Factors Behind the Digital Divide
- Caste-linked exclusion resulting in poor school quality and late ICT exposure.
- Income inequality restricting devices, internet access, and home study space.
- Rural infrastructural deficits in electricity, broadband, and school resources.
- Weak skilling ecosystem with low-quality training centres and reliance on informal learning.
- Educational inequality due to lack of ICT labs and trained teachers in public schools.
- Low household digital literacy among first-generation learners.
- Institutional neglect in marginalised settlements.
Implications
- Unequal job access as ICT skills link strongly to salaried employment.
- Smartphone ownership does not translate into digital capability.
- Widening caste and class gaps as privileged groups move ahead digitally.
- Lower productivity and competitiveness in rural and low-income regions.
- Continued gender exclusion from tech-driven jobs.
- Strong intergenerational disadvantage despite higher education entry.
Challenges
- Persistent caste discrimination, weak school infrastructure, low device access.
- Poor digital capability despite device penetration.
- Fragmented skilling ecosystem lacking assessments and labour-market alignment.
- Uneven public expenditure and weak implementation.

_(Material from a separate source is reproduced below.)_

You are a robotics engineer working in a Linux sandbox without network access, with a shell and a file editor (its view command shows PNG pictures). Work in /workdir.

- Limited longitudinal data on digital inequality.
Way Forward
- Universalise ICT labs, trained teachers, and stable electricity in government schools.
- Start early digital skilling in public and rural schools.
- Targeted inclusion for SC/ST, OBC, and women through devices, scholarships, and community centres.
- Strengthen formal skilling with industry-linked courses and rural hubs.
- Develop open-source digital learning platforms in regional languages.
- Conduct regular MIS rounds to track long-term inequality.
- Support home-based capability through shared devices and low-cost laptops.